What most people hear when Dyson questions global warming is that he does not believe it, when in reality my guess is that deep down he does! I could not agree more with him if that is the case. A true scientist, and I think few scientists deserve the title more than he does, questions all data, no matter how much of a consensus has been reached. Personally though I would argue that global warming is an issue that, even if it were not as dramatic as their supporters claim it to be, is something that should be tackled with vigor. To put it is different terms, even if the tons of pollution we generate each year somehow are not irreplaceably destroying our planet and increasing global warming, I think it would be unethical not to do something to slow down the obvious destruction our society creates. Just because it may not be warming the planet as a whole does not mean it is not a bad thing.
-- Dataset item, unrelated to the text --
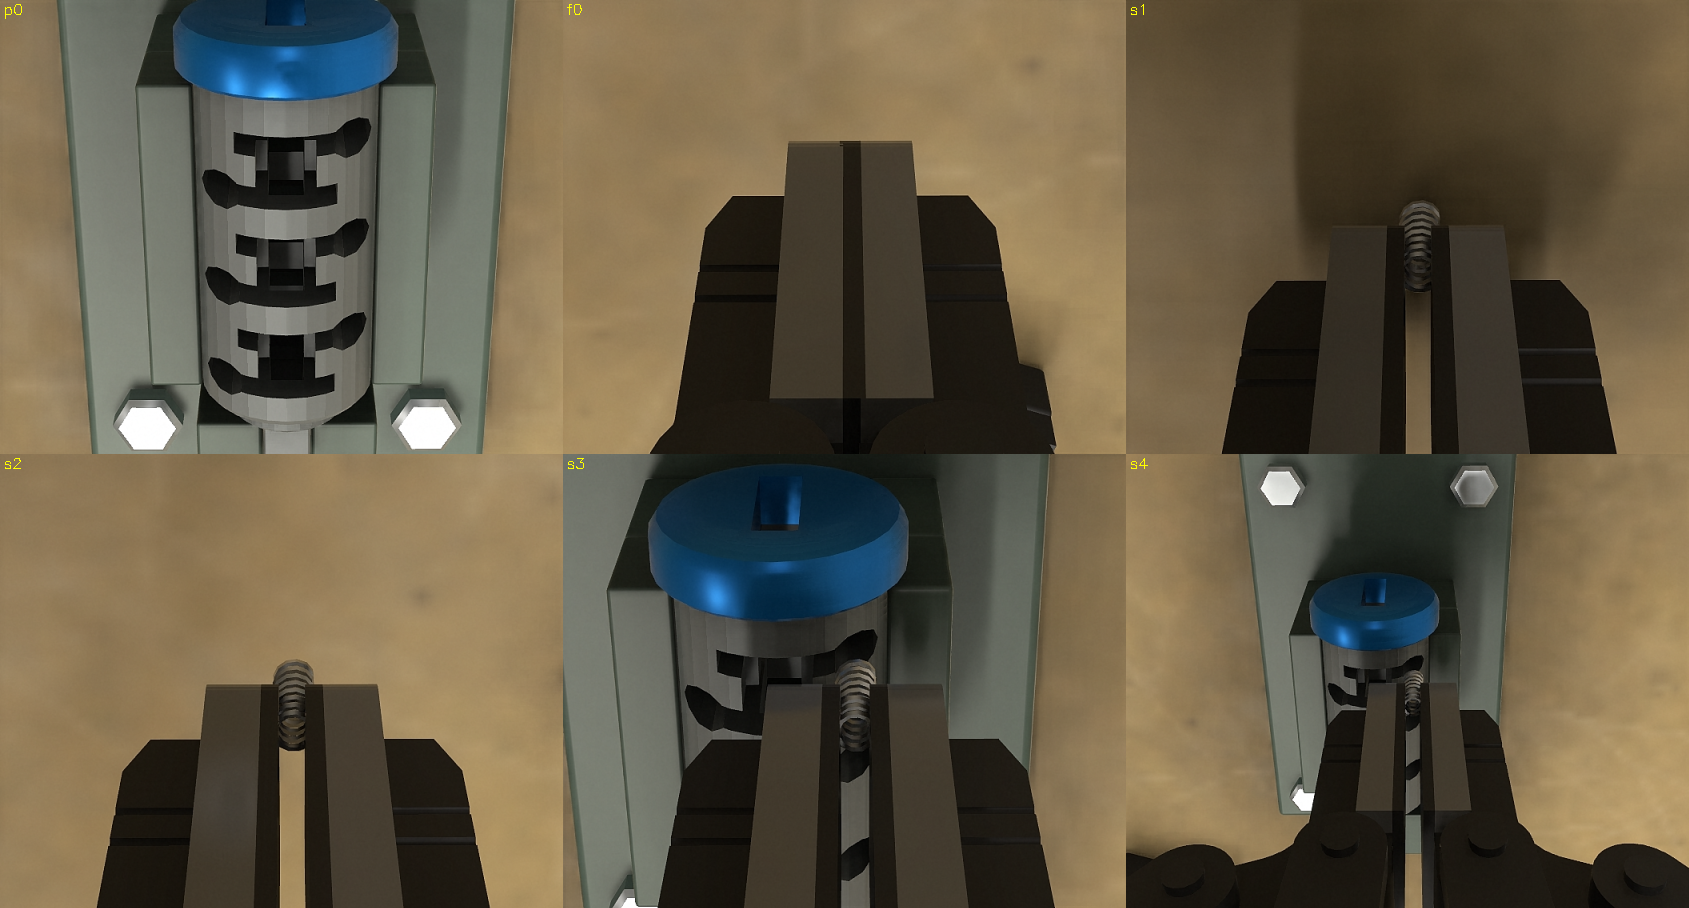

I think that "global warming" is more than just the warming of the planet. It is the systematic destruction of our habitat, with warming but one aspect of the whole picture. While I applaud Dyson for being a true scientist, I worry that by questioning the "face" of the environmental movement (global warming) he may be damaging the chances of reversing the polluting trend. Of course it is quite possible that what we hear from Dyson are not his true words but what the media distills for us. Even this article, entitle "The Civil Heretic" and spending the first page (which is what most people will only read, if that) on his questioning of global warming (among other things) does not point out until the second page that Dyson himself states that he could be dead wrong about his views. In a purely literary/journalistic/online media perspective, that to me is a very selective way of portraying someone's opinion. I am not accusing, just observing. 
Pardon me for taking a small jab at an opinion that I do not truly agree with: If I were Dyson and in my twilight years, then I too would not be worried about global warming. It is fair to say whatever happens will not affect me in any way. Yet I hope to live a few more decades. While I am not even the shadow of a scientist Dyson is, my humble opinion is that while the data may be scarce and highly circumstantial, I do not think there is any doubt that we are pushing our environment in a direction that is harming it. It may not be a warmer climate, or dirtier water, or fewer species, or less water, or more disease, etc, but it will lead to a planet that will be far less beautiful, far less healthy, and far less livable than it used to be. Maybe some day science will be able to come up with a graph that can measure that. My apologies for the jab, it was totally unfair but I could not help it. In the particular humor that British scientists have (Francis Crick comes to mind), the jab was intended in jest. 
I will end by saying this. I think Dyson is a great mind that is doing a service to us all by putting things in perspective. Playing the devil's advocate and asking for the world to think in scientific terms about what the data truly means is great. To do things without enough evidence is always risky and often leads to problems. Yet, while Dyson points out that our planet has experienced warmer periods in the past, he knows quite well that you cannot compare that naturally occurring circumstance with our current gargantuan capacity as a species to generate all sorts of pollutants. I will counter his argument by saying that the choice is more about a change in our approach towards our environment and less about collecting enough data to prove without any doubt that global warming is occurring.